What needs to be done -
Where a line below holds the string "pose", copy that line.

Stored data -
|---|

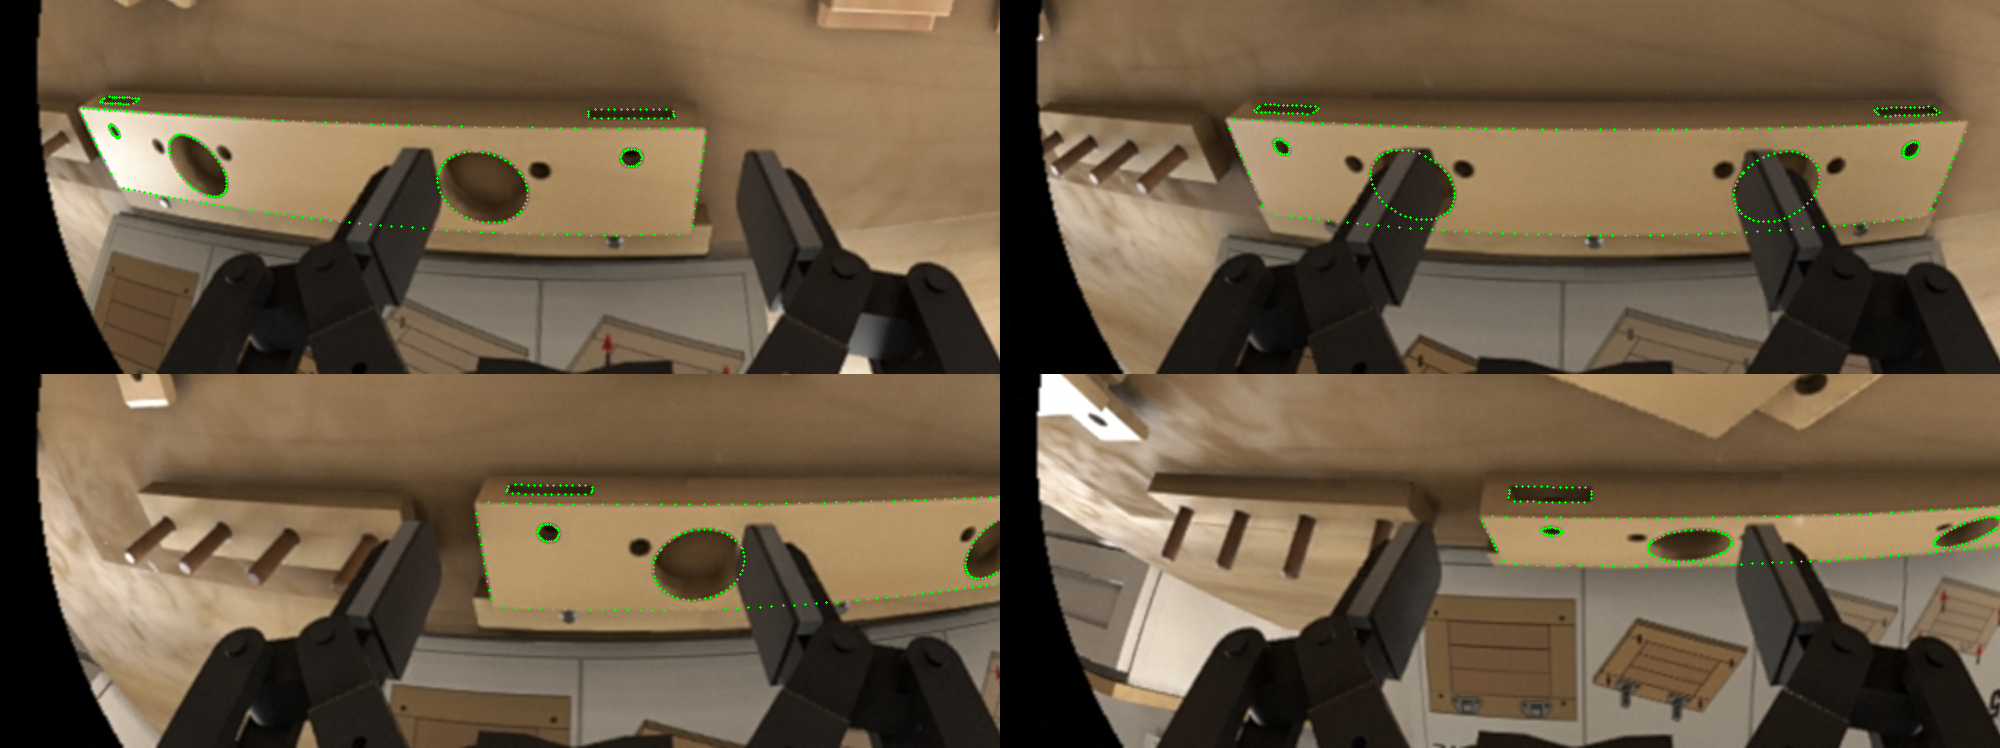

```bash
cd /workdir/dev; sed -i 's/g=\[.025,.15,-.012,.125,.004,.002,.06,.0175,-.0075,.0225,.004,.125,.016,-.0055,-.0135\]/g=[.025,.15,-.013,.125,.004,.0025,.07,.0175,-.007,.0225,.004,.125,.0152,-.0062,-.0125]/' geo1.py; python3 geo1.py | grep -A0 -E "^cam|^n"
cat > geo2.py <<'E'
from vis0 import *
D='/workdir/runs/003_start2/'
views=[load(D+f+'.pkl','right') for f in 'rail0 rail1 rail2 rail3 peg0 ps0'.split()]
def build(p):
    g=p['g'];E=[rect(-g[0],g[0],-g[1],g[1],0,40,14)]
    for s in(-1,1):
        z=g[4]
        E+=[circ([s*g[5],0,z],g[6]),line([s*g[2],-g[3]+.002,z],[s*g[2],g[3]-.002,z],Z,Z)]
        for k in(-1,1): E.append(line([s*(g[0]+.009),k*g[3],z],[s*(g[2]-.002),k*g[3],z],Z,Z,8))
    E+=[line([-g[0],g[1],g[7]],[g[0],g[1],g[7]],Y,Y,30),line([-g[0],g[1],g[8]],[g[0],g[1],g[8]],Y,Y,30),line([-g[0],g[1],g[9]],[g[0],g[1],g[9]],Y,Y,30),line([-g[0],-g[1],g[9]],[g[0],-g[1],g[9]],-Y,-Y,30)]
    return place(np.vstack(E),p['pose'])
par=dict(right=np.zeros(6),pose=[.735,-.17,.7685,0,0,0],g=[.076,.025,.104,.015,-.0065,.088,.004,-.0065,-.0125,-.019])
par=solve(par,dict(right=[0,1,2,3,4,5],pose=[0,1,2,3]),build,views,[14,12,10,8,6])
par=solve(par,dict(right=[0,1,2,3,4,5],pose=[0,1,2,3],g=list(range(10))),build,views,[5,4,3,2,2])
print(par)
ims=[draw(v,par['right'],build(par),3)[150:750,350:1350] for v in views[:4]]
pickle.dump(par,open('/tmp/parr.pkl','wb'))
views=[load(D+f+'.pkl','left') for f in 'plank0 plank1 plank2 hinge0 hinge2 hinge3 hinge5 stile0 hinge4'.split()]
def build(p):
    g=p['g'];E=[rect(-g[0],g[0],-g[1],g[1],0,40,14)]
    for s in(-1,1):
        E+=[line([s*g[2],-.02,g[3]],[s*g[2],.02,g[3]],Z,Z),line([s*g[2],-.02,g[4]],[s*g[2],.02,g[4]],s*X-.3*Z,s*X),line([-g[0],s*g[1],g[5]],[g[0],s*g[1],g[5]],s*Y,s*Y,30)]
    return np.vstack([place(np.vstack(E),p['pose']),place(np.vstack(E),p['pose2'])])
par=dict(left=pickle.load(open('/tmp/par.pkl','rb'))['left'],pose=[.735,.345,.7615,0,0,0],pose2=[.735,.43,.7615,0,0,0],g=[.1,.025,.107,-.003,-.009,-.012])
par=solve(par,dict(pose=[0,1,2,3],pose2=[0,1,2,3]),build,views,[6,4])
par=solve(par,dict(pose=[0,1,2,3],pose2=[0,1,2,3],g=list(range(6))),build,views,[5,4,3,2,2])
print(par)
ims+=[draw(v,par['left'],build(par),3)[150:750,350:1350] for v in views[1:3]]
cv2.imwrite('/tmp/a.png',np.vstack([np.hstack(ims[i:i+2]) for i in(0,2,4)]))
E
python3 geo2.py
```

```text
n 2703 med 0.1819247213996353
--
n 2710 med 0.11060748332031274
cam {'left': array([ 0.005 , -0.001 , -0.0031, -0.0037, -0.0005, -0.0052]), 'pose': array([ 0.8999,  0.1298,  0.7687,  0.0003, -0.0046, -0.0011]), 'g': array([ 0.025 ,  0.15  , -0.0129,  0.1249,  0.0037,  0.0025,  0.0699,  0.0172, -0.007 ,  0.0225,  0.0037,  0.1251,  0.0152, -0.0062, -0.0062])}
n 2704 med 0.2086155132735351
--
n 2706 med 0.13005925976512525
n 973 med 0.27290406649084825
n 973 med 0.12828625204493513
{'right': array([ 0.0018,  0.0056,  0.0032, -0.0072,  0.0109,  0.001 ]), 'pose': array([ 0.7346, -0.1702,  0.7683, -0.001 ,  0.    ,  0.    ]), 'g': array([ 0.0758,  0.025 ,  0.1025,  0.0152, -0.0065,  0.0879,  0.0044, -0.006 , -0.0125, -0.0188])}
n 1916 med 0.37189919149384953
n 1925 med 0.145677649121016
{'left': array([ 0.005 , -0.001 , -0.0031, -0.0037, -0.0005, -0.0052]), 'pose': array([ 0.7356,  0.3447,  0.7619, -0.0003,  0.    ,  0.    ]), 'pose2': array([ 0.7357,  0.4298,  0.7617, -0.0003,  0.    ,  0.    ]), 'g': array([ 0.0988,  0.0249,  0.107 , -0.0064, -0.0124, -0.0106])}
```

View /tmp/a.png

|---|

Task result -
    return place(np.vstack(E),p['pose'])
par=dict(right=np.zeros(6),pose=[.735,-.17,.7685,0,0,0],g=[.076,.025,.104,.015,-.0065,.088,.004,-.0065,-.0125,-.019])
par=solve(par,dict(right=[0,1,2,3,4,5],pose=[0,1,2,3]),build,views,[14,12,10,8,6])
par=solve(par,dict(right=[0,1,2,3,4,5],pose=[0,1,2,3],g=list(range(10))),build,views,[5,4,3,2,2])
    return np.vstack([place(np.vstack(E),p['pose']),place(np.vstack(E),p['pose2'])])
par=dict(left=pickle.load(open('/tmp/par.pkl','rb'))['left'],pose=[.735,.345,.7615,0,0,0],pose2=[.735,.43,.7615,0,0,0],g=[.1,.025,.107,-.003,-.009,-.012])
par=solve(par,dict(pose=[0,1,2,3],pose2=[0,1,2,3]),build,views,[6,4])
par=solve(par,dict(pose=[0,1,2,3],pose2=[0,1,2,3],g=list(range(6))),build,views,[5,4,3,2,2])
cam {'left': array([ 0.005 , -0.001 , -0.0031, -0.0037, -0.0005, -0.0052]), 'pose': array([ 0.8999,  0.1298,  0.7687,  0.0003, -0.0046, -0.0011]), 'g': array([ 0.025 ,  0.15  , -0.0129,  0.1249,  0.0037,  0.0025,  0.0699,  0.0172, -0.007 ,  0.0225,  0.0037,  0.1251,  0.0152, -0.0062, -0.0062])}
{'right': array([ 0.0018,  0.0056,  0.0032, -0.0072,  0.0109,  0.001 ]), 'pose': array([ 0.7346, -0.1702,  0.7683, -0.001 ,  0.    ,  0.    ]), 'g': array([ 0.0758,  0.025 ,  0.1025,  0.0152, -0.0065,  0.0879,  0.0044, -0.006 , -0.0125, -0.0188])}
{'left': array([ 0.005 , -0.001 , -0.0031, -0.0037, -0.0005, -0.0052]), 'pose': array([ 0.7356,  0.3447,  0.7619, -0.0003,  0.    ,  0.    ]), 'pose2': array([ 0.7357,  0.4298,  0.7617, -0.0003,  0.    ,  0.    ]), 'g': array([ 0.0988,  0.0249,  0.107 , -0.0064, -0.0124, -0.0106])}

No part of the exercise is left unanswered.